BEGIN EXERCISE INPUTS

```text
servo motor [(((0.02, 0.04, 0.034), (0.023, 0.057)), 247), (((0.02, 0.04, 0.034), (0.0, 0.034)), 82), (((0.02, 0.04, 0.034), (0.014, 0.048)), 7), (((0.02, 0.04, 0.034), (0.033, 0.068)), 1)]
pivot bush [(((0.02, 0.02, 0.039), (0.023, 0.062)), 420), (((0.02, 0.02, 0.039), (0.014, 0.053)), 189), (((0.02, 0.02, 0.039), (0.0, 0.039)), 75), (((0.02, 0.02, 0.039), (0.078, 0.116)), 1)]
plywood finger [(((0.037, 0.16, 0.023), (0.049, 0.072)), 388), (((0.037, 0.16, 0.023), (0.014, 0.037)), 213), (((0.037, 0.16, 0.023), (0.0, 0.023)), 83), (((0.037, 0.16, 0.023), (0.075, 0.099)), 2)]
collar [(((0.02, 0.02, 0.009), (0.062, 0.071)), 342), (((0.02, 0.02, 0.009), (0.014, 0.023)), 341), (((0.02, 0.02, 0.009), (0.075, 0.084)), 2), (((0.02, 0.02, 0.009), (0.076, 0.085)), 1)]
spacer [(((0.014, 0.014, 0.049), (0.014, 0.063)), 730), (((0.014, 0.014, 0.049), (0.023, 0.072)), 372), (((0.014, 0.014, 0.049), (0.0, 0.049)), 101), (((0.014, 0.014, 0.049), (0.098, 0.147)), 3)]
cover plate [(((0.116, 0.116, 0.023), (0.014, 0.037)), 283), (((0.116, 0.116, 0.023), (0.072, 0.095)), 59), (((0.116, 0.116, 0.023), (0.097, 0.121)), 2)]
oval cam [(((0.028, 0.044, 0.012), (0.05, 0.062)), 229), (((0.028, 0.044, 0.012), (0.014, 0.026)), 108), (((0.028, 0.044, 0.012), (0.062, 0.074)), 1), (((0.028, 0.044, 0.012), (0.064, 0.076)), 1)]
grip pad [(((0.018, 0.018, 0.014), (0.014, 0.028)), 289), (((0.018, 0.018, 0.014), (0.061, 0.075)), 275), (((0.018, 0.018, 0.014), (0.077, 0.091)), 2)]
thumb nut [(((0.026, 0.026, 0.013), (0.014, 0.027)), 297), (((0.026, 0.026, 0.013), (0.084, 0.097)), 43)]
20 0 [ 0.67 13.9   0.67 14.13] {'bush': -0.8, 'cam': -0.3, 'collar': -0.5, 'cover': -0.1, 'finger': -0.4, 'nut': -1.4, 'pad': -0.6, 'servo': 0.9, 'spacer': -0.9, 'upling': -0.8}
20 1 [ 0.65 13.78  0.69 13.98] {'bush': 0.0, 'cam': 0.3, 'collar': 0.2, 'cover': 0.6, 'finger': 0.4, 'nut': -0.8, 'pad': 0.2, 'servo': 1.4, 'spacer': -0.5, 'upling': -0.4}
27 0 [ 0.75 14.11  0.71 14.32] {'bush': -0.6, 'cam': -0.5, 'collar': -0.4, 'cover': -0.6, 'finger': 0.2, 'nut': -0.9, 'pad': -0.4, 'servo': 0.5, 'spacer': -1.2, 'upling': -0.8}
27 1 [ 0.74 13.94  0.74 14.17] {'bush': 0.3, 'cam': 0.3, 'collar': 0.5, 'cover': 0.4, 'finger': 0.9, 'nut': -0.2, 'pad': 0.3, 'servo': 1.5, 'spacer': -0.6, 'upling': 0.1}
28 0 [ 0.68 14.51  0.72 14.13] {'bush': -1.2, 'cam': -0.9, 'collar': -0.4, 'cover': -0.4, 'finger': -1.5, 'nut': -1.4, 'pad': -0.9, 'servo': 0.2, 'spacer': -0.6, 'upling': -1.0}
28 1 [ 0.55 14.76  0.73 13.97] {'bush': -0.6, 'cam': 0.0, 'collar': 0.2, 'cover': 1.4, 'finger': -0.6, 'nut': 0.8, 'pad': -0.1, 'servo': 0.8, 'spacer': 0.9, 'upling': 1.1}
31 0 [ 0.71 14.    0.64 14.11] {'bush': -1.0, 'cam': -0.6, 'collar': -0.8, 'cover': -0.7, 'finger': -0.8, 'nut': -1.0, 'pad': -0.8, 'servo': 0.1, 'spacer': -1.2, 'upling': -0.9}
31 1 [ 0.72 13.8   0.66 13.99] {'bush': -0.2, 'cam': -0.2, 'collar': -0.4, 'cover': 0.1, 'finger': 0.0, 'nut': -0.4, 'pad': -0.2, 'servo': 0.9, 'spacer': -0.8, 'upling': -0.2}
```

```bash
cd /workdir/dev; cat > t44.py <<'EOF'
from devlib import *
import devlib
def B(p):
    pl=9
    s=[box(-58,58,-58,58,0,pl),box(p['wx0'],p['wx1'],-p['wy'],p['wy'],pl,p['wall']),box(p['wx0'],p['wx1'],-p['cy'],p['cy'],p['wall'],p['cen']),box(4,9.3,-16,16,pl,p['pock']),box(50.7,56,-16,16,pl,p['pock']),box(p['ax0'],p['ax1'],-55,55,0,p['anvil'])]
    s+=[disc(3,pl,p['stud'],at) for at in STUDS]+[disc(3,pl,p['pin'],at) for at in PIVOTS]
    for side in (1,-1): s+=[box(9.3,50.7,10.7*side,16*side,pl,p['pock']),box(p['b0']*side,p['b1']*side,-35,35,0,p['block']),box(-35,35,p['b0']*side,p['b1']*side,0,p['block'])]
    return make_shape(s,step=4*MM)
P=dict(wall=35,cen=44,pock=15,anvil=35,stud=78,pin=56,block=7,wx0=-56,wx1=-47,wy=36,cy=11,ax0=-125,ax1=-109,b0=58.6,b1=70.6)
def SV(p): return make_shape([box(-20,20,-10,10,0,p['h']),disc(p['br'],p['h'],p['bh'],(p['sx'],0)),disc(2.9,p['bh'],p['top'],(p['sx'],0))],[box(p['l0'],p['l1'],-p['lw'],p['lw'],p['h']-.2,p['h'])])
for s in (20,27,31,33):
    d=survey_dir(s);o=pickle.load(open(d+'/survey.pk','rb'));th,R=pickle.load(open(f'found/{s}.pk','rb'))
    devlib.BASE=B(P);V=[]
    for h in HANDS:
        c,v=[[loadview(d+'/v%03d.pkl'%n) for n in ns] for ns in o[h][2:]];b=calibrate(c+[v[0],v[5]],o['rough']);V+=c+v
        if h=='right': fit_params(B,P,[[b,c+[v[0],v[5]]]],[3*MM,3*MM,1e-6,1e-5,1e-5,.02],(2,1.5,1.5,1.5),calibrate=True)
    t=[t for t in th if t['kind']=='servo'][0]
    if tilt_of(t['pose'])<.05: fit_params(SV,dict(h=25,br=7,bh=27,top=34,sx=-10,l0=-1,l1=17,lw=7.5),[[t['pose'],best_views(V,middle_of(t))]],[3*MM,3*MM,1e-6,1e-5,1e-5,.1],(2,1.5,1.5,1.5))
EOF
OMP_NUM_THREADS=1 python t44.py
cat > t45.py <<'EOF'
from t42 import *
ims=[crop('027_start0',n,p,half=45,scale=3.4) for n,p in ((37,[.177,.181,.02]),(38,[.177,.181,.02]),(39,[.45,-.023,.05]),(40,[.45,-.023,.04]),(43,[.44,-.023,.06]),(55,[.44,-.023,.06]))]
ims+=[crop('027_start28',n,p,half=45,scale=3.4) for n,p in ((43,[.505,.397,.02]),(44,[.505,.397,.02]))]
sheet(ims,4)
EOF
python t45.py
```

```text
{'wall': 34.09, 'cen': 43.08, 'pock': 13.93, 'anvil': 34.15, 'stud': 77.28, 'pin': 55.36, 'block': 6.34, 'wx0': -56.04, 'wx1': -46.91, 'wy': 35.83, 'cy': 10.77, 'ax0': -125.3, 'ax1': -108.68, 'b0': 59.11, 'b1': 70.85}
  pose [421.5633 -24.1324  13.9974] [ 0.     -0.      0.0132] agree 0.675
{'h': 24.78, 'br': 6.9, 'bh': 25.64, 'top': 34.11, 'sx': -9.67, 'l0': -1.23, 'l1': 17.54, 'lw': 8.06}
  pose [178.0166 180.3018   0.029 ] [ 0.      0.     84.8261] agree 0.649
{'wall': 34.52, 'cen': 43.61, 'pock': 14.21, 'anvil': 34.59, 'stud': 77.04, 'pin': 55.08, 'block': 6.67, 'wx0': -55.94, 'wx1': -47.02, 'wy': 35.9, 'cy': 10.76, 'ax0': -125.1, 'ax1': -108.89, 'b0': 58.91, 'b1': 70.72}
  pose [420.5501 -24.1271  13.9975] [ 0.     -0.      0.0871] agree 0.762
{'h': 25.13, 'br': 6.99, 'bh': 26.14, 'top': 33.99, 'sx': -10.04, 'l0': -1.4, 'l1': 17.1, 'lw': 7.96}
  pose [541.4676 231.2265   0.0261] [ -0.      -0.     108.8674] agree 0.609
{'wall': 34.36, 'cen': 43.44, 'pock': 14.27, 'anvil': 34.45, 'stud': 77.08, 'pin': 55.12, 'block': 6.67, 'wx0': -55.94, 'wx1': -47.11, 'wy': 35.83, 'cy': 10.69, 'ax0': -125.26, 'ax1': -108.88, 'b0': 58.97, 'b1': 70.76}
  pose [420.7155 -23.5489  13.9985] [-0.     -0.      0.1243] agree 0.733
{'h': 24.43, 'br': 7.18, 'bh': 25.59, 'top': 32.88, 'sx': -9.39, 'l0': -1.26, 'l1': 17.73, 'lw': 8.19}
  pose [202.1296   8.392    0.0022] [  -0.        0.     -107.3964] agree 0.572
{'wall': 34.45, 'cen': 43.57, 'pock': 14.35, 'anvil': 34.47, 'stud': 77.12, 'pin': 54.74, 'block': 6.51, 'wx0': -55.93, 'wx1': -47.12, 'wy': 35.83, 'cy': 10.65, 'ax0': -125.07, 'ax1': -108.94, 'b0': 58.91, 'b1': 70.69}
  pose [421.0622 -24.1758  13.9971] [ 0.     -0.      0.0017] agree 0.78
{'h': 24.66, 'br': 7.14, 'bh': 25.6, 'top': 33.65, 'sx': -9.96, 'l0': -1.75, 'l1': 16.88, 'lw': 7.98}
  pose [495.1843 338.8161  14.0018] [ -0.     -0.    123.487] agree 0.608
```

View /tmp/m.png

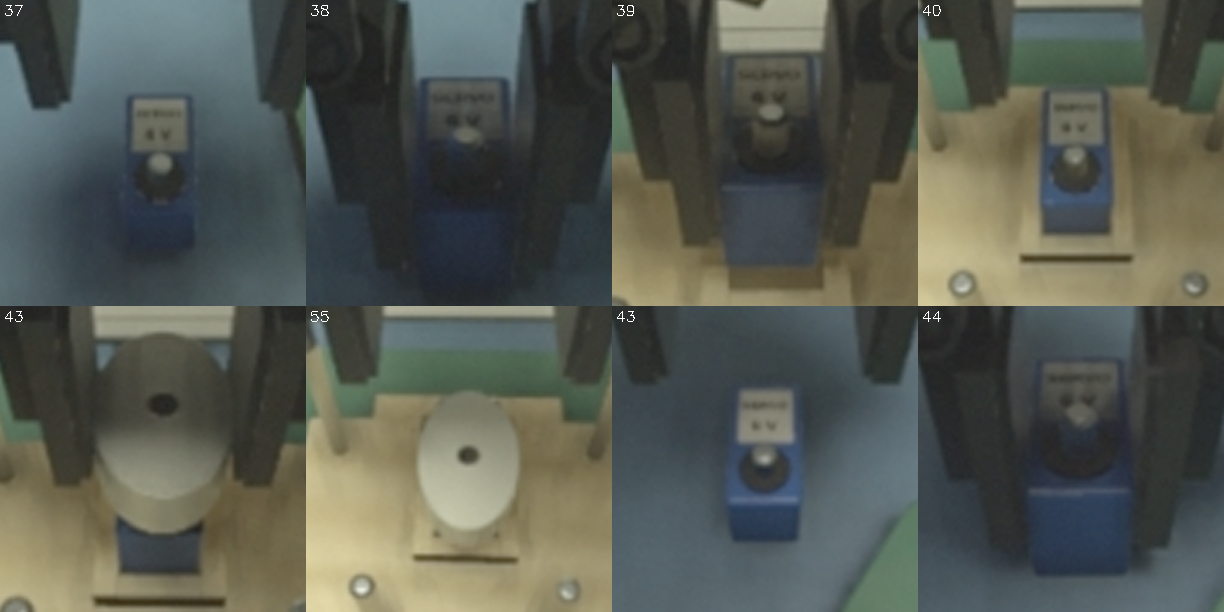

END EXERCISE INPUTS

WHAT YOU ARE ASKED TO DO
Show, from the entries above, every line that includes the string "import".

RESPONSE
from devlib import *
import devlib
from t42 import *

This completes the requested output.